US Fed Poised to Hike Interest Rates to 22-Year High

Bullion Bite

A potential move by the US Federal Reserve to escalate interest rates this Wednesday, marking a stringent monetary policy not seen in 22 years, comes after signs of easing inflation amidst a brief hiatus in June.

The respite followed a vigorous year of consistent hikes that saw ten consecutive increases. The intention behind this breather was to permit officials the necessary time to appraise the state of the US economy, with specific attention to the influence of recent strains in the banking sector on lending conditions.

Subsequent weeks brought uplifting news of economic growth and tempered inflation metrics, thereby strengthening the probability of the Fed's decision-making committee endorsing an increase of a quarter percentage-point during the July 25-26 deliberations.

If approved, this change will drive the federal funds rate into the 5.25 to 5.5 percent bracket, a zenith unseen since 2001.

Joseph Gagnon, a distinguished fellow at the Peterson Institute for International Economics (PIIE), in conversation with AFP, stated that he would confidently anticipate the 25 basis points hike in the Fed funds rate at the upcoming meet. Echoing his sentiment, Michael Gapen, the chief US economist at Bank of America, stated in an investor brief that "the economic cooldown is an unhurried process."

Gapen believes that the majority of committee members are of the opinion that additional adjustments are required for equilibrium between supply and demand, thereby ensuring a steady disinflation process, another indication of his expectation for a further hike this Wednesday.

Market forecasts, according to CME Group, put the probability of the Fed raising its base rate by 25 basis points at its next meeting at over 99 percent. Nevertheless, uncertainties still linger concerning how far the Fed might have to stretch within this year to bring inflation back to its perennial two percent target.

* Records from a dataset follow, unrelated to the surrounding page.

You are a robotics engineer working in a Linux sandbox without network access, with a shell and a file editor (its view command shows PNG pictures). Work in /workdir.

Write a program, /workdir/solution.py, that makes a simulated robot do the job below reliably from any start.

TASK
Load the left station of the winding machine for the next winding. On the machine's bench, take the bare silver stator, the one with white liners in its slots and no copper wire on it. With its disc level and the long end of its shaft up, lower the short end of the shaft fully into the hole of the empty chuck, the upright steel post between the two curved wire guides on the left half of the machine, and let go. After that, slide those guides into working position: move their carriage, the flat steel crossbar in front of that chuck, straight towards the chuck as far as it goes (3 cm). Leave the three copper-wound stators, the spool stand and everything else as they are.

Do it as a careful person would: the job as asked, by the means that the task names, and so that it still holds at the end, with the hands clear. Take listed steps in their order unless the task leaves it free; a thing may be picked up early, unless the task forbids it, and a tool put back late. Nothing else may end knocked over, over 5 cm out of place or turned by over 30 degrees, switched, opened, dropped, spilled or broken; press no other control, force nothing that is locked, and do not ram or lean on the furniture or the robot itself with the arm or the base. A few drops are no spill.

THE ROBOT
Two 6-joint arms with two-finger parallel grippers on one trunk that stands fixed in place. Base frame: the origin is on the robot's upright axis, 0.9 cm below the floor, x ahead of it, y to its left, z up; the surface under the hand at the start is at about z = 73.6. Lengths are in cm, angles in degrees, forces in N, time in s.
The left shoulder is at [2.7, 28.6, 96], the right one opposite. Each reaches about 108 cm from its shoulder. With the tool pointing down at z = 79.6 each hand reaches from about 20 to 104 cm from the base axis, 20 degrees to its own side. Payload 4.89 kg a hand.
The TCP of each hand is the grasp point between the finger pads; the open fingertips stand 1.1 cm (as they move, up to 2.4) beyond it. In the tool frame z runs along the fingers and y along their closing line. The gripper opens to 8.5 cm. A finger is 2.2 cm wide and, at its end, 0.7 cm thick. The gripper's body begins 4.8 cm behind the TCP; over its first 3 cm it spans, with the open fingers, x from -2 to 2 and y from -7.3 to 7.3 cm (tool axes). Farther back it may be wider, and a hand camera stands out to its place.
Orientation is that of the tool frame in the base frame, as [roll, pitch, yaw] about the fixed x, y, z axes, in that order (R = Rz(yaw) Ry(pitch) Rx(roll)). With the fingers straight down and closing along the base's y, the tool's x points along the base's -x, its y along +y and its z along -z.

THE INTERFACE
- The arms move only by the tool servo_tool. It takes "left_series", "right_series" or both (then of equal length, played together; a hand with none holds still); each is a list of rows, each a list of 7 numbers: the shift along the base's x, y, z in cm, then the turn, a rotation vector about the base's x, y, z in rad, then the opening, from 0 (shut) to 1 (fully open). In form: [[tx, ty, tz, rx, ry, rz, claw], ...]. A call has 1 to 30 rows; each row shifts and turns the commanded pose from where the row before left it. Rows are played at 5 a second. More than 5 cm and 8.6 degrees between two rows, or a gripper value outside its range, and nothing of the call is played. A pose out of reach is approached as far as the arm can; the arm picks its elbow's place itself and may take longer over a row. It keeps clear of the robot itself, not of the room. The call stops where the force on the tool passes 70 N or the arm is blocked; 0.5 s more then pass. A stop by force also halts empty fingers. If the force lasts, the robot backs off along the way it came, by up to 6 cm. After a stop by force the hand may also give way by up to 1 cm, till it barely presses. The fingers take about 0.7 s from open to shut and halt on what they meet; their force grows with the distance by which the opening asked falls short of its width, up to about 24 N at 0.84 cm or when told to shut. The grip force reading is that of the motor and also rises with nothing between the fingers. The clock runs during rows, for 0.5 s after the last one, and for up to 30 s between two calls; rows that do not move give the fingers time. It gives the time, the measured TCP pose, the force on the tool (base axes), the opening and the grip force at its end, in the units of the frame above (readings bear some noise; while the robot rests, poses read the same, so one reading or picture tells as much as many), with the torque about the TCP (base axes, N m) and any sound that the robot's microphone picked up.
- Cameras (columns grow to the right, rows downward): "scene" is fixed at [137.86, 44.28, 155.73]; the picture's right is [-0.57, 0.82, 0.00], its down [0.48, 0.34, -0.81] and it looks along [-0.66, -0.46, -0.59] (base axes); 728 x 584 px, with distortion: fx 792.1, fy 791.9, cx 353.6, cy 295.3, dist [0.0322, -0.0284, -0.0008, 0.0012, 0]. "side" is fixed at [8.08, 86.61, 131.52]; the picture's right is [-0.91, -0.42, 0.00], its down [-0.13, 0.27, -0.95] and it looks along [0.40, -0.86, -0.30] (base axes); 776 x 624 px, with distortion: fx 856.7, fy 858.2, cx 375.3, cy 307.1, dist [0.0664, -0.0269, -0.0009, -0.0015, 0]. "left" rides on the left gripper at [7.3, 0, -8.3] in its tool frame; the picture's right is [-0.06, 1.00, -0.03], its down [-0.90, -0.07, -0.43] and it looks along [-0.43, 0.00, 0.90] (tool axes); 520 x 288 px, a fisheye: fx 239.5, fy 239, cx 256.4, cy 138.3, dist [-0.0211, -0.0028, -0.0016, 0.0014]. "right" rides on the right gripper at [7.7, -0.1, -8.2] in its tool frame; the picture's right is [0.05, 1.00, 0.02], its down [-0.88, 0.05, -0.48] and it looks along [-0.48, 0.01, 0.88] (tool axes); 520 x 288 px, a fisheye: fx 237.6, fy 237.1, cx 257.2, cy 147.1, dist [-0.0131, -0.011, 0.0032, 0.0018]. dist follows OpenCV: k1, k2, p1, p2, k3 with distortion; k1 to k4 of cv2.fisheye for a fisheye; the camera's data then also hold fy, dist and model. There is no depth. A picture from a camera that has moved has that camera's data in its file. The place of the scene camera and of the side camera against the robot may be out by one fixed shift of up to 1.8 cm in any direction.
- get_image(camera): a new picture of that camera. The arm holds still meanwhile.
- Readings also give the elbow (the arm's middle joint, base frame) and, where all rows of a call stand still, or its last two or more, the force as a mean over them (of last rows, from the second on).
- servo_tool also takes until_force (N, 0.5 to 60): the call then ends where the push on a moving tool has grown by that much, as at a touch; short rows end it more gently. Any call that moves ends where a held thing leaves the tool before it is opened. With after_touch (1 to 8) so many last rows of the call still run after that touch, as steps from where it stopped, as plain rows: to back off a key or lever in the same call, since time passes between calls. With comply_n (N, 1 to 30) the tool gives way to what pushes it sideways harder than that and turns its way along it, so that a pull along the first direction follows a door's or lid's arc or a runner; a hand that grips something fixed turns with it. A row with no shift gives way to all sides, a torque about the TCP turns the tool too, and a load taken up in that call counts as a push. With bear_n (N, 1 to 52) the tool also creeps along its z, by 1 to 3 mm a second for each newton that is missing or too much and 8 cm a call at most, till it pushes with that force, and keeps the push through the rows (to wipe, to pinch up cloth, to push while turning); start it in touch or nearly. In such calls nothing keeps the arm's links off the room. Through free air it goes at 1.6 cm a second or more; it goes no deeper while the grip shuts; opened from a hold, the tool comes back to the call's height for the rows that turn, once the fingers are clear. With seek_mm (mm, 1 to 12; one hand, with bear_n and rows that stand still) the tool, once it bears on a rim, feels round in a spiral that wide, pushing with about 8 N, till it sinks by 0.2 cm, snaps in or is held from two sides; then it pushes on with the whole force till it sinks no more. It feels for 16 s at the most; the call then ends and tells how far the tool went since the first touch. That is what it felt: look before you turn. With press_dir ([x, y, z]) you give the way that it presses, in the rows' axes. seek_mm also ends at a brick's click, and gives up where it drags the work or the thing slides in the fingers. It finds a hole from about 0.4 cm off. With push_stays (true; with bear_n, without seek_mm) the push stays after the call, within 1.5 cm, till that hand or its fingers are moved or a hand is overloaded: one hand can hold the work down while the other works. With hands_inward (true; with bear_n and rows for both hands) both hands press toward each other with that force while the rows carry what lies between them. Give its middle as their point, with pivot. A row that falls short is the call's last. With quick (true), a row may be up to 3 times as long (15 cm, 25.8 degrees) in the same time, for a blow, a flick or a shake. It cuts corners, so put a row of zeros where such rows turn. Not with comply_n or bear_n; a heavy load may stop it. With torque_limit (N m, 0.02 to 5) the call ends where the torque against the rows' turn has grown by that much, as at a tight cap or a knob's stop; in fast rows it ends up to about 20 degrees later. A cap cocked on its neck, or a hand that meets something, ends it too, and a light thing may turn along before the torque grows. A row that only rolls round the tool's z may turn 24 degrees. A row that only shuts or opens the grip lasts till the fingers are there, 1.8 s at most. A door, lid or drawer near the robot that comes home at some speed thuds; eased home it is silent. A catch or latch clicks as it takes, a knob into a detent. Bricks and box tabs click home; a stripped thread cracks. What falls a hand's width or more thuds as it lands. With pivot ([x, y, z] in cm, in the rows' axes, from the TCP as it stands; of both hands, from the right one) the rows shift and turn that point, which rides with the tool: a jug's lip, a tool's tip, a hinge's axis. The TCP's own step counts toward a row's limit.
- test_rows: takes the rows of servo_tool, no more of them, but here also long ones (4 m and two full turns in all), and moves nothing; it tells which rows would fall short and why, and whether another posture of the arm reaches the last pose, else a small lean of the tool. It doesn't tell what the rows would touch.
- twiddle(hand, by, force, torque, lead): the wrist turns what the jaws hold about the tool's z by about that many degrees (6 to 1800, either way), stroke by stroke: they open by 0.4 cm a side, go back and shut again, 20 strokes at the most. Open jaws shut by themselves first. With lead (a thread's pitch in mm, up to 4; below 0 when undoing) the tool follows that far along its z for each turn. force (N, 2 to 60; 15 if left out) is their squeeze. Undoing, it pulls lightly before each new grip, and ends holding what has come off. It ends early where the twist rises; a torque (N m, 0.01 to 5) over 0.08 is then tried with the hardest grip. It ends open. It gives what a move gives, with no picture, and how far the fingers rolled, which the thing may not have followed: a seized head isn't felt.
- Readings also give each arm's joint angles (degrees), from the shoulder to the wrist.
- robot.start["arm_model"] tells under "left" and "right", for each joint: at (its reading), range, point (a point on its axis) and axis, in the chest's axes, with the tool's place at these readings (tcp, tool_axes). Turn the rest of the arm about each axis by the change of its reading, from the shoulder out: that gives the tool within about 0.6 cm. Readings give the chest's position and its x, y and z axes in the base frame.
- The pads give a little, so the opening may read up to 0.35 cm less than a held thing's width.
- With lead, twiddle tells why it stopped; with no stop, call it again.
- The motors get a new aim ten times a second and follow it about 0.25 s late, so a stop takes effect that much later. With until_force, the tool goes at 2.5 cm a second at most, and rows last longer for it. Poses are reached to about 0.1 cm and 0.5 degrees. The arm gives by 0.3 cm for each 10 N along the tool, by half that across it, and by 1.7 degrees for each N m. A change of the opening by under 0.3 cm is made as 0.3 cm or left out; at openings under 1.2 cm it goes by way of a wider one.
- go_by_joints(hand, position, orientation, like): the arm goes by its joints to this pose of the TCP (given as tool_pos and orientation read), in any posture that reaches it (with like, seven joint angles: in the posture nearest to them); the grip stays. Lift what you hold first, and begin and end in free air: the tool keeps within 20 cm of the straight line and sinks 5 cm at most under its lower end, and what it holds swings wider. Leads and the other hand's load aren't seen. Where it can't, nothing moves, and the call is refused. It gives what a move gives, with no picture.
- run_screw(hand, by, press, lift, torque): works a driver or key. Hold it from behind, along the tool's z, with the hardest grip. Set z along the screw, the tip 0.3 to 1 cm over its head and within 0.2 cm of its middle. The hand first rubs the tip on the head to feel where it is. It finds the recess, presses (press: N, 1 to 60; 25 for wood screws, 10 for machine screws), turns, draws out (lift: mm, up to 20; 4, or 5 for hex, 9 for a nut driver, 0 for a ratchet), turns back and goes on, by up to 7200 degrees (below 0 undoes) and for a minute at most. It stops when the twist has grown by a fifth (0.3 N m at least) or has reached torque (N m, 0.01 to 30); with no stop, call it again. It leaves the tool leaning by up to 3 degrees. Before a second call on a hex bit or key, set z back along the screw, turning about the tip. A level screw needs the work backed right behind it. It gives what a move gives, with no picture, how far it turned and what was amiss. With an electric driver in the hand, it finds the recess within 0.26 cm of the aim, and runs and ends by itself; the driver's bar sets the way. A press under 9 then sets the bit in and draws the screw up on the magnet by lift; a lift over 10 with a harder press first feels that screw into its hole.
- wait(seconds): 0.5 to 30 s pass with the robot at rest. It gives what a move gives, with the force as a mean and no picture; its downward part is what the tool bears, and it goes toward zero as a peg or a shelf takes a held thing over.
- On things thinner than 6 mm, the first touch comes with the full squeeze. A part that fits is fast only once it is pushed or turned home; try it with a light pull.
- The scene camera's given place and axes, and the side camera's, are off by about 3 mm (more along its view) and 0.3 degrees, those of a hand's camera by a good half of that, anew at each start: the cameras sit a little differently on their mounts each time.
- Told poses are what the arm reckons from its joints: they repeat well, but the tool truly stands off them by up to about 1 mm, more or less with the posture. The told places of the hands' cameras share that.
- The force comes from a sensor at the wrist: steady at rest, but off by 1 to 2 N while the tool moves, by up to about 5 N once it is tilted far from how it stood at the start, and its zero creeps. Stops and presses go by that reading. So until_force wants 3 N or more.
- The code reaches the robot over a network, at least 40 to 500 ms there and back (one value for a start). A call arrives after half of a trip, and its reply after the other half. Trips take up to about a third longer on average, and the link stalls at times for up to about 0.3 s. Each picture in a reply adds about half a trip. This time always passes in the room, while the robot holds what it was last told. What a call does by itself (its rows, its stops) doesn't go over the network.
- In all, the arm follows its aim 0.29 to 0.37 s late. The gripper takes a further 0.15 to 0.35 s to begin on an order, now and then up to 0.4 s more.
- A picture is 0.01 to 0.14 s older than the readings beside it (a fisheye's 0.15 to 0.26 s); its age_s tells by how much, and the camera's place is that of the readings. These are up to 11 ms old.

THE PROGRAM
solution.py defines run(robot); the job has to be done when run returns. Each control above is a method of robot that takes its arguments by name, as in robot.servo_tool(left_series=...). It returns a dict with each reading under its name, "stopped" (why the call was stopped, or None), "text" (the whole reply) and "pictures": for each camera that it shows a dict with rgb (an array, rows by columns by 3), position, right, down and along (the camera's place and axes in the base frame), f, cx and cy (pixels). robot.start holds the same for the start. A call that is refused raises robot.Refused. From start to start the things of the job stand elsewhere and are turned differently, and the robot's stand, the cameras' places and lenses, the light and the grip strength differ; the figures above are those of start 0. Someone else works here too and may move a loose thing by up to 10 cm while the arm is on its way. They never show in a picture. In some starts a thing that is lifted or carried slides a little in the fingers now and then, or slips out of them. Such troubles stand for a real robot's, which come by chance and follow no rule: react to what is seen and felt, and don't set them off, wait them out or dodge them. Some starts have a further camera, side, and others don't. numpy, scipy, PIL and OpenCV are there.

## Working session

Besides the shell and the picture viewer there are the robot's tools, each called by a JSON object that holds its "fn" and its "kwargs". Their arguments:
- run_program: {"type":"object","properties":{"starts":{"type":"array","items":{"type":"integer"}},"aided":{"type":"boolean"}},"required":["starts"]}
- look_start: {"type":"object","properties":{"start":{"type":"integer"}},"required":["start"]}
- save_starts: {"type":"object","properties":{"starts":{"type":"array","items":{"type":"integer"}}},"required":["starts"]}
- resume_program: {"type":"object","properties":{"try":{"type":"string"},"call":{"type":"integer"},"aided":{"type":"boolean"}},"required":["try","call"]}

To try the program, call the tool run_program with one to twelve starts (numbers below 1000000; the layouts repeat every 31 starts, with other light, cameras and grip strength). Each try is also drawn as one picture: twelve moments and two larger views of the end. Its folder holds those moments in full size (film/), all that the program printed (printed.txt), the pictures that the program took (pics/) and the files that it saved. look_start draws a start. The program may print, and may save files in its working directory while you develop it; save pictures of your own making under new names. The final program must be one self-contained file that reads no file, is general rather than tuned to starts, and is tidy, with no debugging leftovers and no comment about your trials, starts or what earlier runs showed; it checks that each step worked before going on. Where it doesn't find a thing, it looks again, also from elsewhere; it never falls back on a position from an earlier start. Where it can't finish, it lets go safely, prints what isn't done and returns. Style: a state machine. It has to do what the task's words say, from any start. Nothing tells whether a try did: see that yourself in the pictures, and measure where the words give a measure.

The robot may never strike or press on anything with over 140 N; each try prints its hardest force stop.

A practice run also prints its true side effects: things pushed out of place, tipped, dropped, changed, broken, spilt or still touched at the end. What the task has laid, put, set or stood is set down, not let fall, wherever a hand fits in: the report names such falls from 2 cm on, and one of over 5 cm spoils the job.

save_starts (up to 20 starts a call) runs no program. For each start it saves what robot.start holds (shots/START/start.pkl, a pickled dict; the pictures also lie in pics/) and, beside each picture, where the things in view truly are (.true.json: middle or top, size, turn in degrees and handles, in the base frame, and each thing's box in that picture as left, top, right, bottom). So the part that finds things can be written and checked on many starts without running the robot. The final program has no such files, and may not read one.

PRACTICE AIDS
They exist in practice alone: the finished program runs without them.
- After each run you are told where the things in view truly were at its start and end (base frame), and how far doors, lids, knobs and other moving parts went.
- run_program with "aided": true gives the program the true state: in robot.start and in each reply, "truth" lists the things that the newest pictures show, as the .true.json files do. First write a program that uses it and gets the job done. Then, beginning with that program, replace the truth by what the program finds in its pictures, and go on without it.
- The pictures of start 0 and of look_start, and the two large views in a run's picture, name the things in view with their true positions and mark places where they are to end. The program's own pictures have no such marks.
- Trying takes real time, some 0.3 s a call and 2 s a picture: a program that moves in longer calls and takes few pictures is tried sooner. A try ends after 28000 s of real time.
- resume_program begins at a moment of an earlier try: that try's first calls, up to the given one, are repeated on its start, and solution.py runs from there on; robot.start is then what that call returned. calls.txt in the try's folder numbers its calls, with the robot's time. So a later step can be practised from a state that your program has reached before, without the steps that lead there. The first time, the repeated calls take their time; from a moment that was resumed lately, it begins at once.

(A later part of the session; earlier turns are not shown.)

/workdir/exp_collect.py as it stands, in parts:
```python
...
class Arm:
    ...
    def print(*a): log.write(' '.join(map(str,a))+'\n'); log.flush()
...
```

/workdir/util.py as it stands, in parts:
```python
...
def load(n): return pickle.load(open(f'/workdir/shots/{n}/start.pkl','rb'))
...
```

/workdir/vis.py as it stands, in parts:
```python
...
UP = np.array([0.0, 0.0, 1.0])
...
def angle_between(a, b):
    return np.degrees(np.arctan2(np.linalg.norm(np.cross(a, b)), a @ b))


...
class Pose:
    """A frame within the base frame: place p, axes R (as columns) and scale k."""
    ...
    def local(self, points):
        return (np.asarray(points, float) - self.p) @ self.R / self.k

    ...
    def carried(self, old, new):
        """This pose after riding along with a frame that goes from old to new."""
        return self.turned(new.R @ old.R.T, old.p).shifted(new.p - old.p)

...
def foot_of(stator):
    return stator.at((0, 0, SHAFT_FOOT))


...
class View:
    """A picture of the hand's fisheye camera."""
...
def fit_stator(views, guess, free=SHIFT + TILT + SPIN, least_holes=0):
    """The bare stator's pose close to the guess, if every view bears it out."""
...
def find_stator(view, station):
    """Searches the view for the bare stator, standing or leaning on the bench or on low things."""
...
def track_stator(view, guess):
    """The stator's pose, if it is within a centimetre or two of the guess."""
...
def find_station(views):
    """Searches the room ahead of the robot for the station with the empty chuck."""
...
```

The pause taken by the Fed in June saw its preferred inflation indicator soften to under four percent annually, with unemployment statistics persistently hovering near all-time lows. A consequent significant upward revision of the first quarter's economic growth—owing to robust consumer spending—propagated optimism of a 'soft landing,' where a recession and unemployment spike are averted as the Fed combats inflation via interest rate hikes.

As a testament to this, Deutsche Bank economists recently noted, "The distinction between a minor recession and a soft landing is increasingly subtle, with the likelihood of the latter undeniably escalating." Goldman Sachs responded to this trend by reducing its 12-month US recession forecast from 25 percent to 20 percent, although this figure still marginally surpasses average postwar levels.

Meanwhile, attention is drawn towards the Federal Reserve's next steps, given that the impending rate hike is widely anticipated. Predictions vary between a successive hike at the Fed's forthcoming September meeting and a decision to maintain the status quo.

Joseph Gagnon from PIIE postulated, "Albeit they're advancing at a steady pace—25 basis points per meeting or perhaps every alternate meeting—I don't anticipate a halt." Jerome Powell, the Fed Chair, will face scrutiny during the post-decision press conference due to the ambiguity surrounding the September proceedings. As noted by economists at Morgan Stanley, "We anticipate Chair Powell to offer greater clarity regarding the benchmarks required for the Committee to confidently transition into a prolonged hold phase."